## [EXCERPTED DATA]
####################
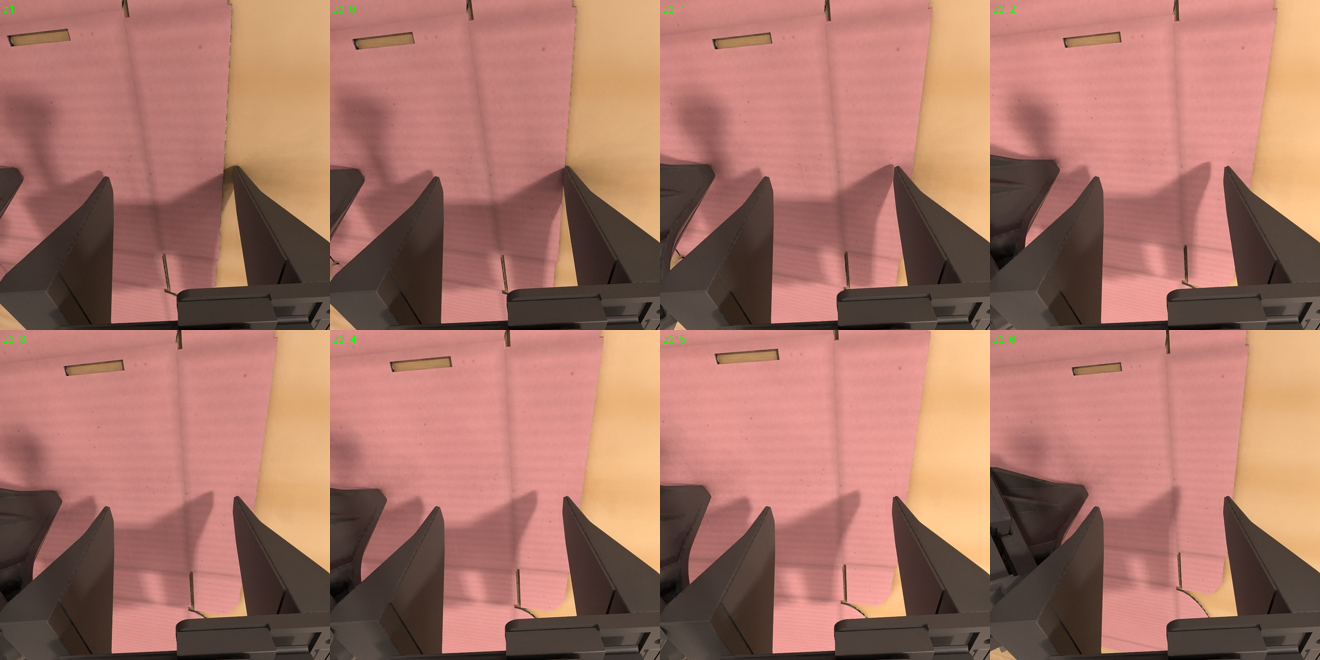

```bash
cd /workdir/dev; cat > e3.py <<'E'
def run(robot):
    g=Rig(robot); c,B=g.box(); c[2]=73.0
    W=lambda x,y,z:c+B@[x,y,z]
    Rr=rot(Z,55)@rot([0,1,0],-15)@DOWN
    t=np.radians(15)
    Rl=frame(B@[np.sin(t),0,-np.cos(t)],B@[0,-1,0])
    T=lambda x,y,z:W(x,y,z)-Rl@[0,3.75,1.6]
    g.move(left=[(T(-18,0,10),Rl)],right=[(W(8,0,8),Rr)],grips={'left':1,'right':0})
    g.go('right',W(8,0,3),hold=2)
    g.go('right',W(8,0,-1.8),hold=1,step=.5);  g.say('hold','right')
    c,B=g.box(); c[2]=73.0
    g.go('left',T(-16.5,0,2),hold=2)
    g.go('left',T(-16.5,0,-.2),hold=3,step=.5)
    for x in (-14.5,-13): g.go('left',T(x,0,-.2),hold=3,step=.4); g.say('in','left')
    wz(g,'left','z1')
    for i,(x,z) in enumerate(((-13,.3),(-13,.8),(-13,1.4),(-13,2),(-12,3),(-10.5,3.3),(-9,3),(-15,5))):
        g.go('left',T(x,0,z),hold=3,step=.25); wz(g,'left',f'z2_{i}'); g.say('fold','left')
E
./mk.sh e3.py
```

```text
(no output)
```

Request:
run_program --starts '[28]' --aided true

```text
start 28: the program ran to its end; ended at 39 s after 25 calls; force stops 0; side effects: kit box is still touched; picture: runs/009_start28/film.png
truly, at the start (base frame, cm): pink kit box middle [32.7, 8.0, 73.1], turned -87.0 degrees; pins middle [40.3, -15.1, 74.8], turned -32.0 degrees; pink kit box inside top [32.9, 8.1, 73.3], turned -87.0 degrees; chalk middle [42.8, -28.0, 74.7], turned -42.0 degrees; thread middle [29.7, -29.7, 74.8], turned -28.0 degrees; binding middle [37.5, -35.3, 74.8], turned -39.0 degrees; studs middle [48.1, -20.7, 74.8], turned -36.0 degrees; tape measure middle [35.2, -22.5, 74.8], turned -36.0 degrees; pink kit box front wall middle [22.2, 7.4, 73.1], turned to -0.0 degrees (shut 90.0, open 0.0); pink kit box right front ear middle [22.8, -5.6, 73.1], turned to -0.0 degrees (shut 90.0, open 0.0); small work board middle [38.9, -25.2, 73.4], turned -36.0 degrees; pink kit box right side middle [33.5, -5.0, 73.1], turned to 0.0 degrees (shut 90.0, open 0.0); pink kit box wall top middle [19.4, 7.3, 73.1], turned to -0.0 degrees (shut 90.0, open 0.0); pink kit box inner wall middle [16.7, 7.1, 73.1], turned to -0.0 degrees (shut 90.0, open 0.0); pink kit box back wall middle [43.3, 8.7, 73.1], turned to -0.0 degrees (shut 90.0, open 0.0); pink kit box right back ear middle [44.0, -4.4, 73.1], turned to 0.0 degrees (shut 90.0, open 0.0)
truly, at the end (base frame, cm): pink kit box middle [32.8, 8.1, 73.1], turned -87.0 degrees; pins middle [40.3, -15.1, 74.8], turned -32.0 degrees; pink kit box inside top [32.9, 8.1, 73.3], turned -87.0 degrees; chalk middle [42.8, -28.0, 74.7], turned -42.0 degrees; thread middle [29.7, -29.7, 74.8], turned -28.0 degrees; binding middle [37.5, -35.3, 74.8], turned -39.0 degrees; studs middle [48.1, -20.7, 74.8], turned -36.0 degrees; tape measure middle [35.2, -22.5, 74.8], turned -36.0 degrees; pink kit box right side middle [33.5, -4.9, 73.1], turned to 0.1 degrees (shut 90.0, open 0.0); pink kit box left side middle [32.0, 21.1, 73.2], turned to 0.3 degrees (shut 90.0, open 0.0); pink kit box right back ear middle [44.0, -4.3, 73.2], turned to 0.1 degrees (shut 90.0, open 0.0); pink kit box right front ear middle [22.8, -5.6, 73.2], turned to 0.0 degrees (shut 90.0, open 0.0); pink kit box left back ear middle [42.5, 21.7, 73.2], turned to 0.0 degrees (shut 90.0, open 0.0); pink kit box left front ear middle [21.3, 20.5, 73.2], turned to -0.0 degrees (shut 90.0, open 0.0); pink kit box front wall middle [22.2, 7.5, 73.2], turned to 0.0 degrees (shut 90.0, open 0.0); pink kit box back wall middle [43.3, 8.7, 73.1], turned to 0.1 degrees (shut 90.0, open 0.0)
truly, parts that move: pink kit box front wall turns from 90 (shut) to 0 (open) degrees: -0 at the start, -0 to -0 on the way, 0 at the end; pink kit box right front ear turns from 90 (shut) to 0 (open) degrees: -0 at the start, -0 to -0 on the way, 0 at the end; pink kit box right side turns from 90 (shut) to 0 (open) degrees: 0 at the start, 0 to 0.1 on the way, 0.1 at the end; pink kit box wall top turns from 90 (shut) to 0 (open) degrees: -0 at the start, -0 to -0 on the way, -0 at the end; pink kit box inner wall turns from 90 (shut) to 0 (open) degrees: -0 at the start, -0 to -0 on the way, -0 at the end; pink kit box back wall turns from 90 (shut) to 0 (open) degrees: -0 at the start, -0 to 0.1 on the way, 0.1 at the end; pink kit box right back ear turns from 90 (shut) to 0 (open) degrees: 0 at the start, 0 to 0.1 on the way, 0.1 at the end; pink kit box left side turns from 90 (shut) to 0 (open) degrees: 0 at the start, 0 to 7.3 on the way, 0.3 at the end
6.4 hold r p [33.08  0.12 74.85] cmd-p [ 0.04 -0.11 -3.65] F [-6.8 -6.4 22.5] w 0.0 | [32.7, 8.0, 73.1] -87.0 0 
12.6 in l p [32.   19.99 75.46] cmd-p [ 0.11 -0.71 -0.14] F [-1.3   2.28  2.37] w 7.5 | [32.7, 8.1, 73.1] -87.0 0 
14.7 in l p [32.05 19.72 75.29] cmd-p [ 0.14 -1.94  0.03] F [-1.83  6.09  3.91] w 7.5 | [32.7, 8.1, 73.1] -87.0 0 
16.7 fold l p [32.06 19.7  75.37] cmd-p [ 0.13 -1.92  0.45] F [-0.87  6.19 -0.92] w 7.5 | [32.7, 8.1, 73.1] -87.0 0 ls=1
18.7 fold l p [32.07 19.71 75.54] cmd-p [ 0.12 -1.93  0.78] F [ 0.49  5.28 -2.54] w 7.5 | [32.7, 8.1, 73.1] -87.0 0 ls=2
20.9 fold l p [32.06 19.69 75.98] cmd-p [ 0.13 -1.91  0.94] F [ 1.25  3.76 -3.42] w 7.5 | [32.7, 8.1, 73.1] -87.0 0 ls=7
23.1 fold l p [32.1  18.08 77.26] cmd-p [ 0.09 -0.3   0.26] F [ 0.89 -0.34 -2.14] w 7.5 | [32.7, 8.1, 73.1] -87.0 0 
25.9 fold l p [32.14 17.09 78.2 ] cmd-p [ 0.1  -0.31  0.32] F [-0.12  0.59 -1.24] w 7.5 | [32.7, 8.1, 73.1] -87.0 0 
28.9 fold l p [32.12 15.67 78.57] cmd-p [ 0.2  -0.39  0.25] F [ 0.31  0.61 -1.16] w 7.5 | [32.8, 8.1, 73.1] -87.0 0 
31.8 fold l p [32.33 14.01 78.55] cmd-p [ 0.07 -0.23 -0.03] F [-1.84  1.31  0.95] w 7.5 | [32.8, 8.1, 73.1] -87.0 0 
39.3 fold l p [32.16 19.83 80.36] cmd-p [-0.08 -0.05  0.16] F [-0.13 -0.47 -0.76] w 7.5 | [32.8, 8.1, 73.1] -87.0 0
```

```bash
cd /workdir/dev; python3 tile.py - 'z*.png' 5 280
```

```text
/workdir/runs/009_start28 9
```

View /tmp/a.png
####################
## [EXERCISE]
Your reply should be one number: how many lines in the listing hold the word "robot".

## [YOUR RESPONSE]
2